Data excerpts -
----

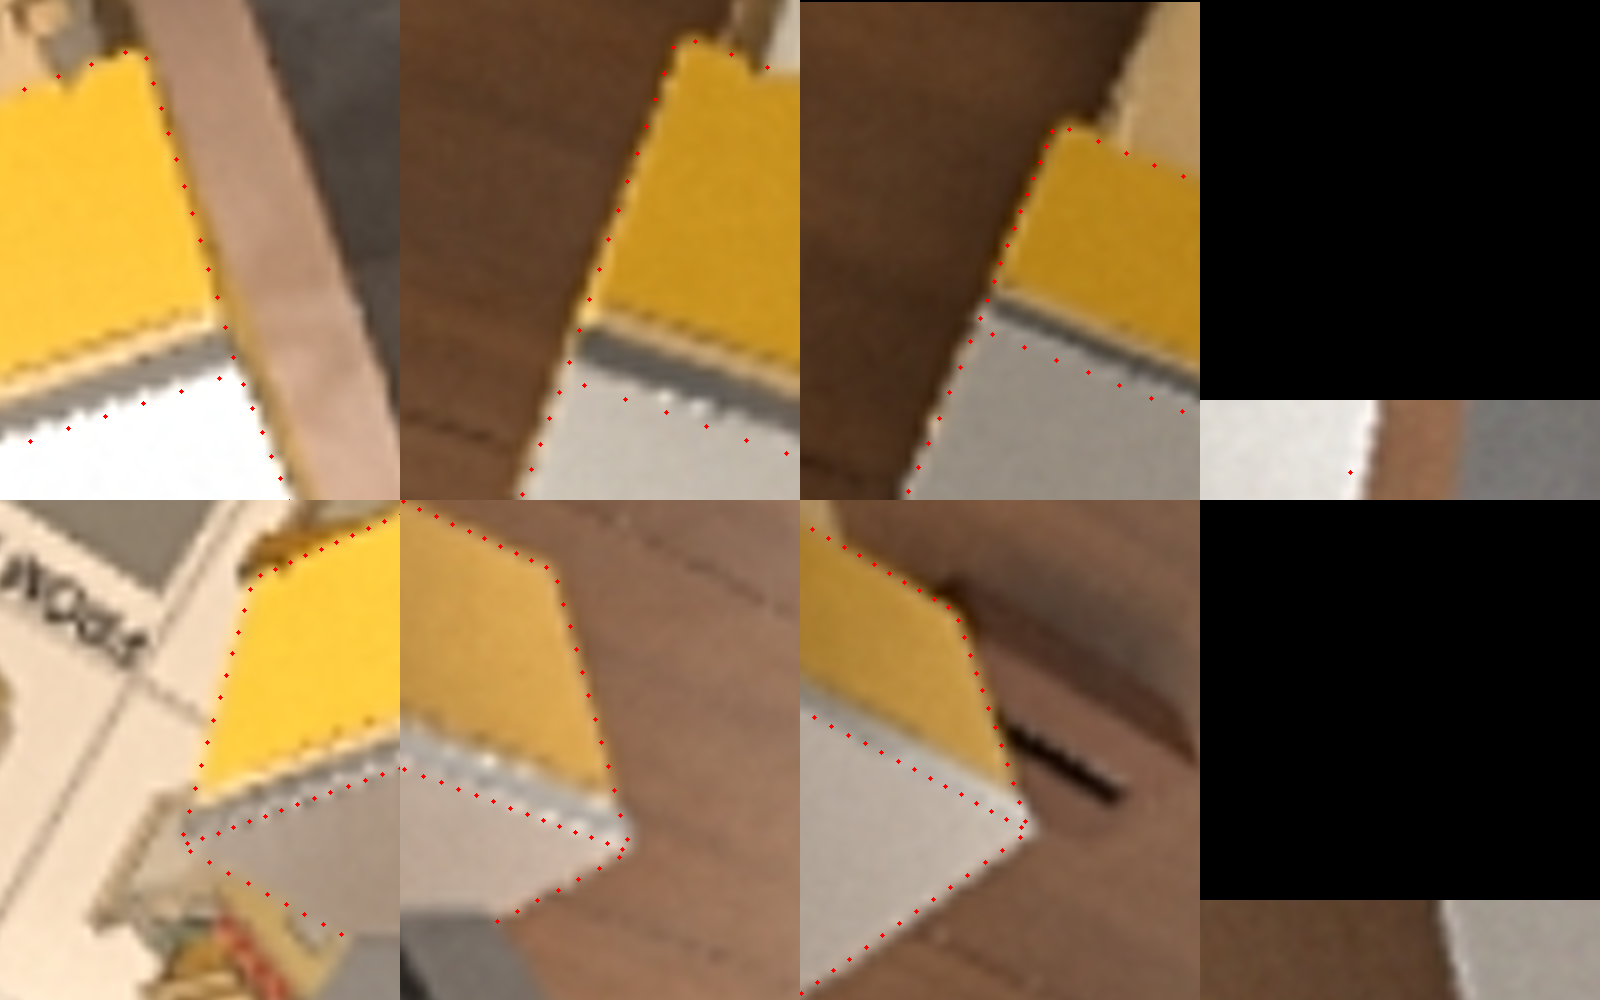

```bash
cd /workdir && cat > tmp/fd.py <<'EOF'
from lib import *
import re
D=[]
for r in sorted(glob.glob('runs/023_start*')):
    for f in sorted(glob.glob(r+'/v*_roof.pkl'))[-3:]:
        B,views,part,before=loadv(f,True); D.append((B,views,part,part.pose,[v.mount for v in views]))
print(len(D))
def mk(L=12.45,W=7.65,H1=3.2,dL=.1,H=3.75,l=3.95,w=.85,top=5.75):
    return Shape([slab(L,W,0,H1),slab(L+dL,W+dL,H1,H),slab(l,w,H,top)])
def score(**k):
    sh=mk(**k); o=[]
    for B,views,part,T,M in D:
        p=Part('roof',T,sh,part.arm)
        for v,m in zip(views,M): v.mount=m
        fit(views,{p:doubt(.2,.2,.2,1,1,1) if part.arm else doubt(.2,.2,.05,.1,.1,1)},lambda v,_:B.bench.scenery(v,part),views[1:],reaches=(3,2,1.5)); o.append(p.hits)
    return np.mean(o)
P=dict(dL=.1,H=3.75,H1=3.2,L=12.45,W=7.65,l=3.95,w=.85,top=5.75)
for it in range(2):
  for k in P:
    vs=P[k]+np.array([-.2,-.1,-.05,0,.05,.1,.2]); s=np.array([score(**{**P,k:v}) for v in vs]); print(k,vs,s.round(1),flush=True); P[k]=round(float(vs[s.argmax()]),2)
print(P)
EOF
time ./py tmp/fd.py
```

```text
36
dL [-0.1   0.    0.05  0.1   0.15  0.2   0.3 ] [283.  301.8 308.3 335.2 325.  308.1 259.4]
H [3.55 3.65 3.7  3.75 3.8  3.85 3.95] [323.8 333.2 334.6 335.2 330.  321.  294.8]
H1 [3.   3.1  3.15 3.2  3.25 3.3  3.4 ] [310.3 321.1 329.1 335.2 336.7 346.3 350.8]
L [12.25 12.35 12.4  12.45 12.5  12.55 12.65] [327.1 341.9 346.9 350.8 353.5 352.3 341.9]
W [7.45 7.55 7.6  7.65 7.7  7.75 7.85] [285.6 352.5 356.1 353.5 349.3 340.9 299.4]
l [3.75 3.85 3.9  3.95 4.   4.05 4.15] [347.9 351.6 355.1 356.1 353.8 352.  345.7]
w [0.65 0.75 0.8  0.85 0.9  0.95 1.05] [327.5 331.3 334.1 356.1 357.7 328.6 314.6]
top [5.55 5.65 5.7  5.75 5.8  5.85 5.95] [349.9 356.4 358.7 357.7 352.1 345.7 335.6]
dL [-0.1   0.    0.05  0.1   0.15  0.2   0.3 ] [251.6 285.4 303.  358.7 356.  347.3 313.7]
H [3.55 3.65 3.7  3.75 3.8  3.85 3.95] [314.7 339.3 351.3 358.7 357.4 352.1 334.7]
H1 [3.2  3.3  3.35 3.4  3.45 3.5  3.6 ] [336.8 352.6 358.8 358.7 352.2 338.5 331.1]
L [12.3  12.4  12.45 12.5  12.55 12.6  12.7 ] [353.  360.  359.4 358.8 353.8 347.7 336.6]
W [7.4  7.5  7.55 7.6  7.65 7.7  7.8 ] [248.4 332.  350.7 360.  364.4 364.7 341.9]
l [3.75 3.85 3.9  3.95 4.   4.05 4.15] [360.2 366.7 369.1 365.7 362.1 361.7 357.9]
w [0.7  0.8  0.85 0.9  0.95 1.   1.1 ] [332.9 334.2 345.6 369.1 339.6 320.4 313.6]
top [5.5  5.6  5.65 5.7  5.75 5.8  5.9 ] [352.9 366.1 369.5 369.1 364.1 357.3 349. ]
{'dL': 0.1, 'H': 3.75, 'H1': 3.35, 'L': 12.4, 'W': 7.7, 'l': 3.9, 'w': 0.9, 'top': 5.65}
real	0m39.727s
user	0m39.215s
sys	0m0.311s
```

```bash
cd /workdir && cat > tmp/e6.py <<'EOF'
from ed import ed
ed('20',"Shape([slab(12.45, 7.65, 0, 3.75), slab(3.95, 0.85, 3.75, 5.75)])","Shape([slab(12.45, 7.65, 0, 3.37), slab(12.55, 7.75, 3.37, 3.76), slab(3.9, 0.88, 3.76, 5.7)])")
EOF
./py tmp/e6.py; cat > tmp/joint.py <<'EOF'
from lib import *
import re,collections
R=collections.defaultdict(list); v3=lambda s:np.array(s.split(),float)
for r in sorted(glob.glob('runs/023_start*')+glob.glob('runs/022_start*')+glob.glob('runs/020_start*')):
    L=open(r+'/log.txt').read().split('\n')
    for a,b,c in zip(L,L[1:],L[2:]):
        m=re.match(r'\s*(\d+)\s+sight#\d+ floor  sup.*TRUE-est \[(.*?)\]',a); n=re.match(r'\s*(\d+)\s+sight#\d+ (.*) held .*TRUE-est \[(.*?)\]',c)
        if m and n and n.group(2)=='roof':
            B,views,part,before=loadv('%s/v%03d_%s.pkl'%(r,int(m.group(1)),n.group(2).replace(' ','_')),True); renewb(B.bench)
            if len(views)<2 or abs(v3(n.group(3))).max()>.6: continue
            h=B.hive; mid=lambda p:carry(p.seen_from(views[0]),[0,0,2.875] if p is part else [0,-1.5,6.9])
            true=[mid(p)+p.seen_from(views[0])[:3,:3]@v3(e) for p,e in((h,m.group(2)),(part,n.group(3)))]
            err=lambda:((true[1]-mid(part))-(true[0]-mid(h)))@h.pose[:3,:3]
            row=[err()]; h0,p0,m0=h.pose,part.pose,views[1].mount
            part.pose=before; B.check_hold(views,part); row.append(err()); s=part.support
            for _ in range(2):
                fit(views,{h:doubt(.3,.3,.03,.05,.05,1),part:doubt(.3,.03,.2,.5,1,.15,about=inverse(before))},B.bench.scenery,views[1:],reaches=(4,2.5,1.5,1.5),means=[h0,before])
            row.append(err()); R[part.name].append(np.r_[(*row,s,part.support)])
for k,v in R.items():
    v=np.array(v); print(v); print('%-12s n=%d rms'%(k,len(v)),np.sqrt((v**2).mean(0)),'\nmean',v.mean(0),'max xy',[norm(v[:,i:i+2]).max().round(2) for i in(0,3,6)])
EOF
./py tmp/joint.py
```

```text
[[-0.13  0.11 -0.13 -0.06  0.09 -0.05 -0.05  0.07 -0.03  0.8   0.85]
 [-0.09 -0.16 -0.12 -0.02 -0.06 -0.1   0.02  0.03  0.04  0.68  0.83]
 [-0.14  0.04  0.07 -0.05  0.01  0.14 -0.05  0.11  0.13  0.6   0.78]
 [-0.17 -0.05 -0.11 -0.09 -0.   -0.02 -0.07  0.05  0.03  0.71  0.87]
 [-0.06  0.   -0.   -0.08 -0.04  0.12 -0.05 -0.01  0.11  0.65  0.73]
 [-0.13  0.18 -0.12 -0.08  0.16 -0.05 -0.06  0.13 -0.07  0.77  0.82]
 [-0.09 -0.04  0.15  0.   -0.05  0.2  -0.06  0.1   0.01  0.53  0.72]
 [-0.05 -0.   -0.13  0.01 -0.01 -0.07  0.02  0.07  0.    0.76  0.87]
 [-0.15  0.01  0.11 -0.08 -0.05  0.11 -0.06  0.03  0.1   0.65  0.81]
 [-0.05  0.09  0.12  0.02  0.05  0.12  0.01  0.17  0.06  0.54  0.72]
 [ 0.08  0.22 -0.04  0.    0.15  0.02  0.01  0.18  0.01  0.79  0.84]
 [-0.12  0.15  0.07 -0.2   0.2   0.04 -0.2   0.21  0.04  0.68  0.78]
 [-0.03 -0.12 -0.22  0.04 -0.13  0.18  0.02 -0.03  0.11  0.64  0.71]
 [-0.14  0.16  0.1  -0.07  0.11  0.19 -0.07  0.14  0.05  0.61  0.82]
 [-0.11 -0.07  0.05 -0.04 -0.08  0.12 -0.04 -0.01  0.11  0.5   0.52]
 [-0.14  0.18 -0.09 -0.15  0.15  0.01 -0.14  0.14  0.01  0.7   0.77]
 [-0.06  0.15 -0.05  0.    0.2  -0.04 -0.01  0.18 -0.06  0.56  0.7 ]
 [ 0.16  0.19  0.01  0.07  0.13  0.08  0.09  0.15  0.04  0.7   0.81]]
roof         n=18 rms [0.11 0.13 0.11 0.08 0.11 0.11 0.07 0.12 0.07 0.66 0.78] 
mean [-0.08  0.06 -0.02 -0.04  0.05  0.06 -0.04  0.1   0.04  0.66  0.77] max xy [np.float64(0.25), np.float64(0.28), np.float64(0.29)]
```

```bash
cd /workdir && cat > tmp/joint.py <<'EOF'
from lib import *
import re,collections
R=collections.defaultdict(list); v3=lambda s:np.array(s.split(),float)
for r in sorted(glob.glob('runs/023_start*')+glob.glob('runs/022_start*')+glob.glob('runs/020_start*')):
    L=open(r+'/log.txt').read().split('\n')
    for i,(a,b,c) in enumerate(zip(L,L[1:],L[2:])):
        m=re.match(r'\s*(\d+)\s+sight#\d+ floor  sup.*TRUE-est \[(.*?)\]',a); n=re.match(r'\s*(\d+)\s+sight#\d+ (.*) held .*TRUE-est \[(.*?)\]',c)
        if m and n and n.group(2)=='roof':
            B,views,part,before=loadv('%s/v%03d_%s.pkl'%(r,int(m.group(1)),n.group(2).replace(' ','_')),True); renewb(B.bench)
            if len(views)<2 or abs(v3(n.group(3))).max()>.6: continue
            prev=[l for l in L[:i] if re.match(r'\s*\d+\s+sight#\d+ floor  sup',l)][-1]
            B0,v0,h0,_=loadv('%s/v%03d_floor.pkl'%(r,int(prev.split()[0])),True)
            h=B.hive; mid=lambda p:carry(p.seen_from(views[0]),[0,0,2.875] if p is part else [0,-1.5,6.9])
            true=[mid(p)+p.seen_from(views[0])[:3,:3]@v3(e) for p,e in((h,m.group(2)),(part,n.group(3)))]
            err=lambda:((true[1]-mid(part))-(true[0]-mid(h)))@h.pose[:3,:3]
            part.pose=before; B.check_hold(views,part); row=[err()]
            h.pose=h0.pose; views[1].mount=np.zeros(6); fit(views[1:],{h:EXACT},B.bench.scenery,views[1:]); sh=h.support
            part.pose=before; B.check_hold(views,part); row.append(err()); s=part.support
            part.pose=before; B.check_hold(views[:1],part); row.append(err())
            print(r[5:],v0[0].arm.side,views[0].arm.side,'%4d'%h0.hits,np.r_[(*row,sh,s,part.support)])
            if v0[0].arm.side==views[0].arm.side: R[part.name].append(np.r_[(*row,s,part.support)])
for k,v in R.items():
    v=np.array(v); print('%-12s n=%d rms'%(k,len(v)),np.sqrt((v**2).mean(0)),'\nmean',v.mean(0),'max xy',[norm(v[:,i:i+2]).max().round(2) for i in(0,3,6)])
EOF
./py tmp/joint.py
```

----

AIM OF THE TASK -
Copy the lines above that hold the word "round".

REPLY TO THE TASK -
    vs=P[k]+np.array([-.2,-.1,-.05,0,.05,.1,.2]); s=np.array([score(**{**P,k:v}) for v in vs]); print(k,vs,s.round(1),flush=True); P[k]=round(float(vs[s.argmax()]),2)
    v=np.array(v); print(v); print('%-12s n=%d rms'%(k,len(v)),np.sqrt((v**2).mean(0)),'\nmean',v.mean(0),'max xy',[norm(v[:,i:i+2]).max().round(2) for i in(0,3,6)])
    v=np.array(v); print('%-12s n=%d rms'%(k,len(v)),np.sqrt((v**2).mean(0)),'\nmean',v.mean(0),'max xy',[norm(v[:,i:i+2]).max().round(2) for i in(0,3,6)])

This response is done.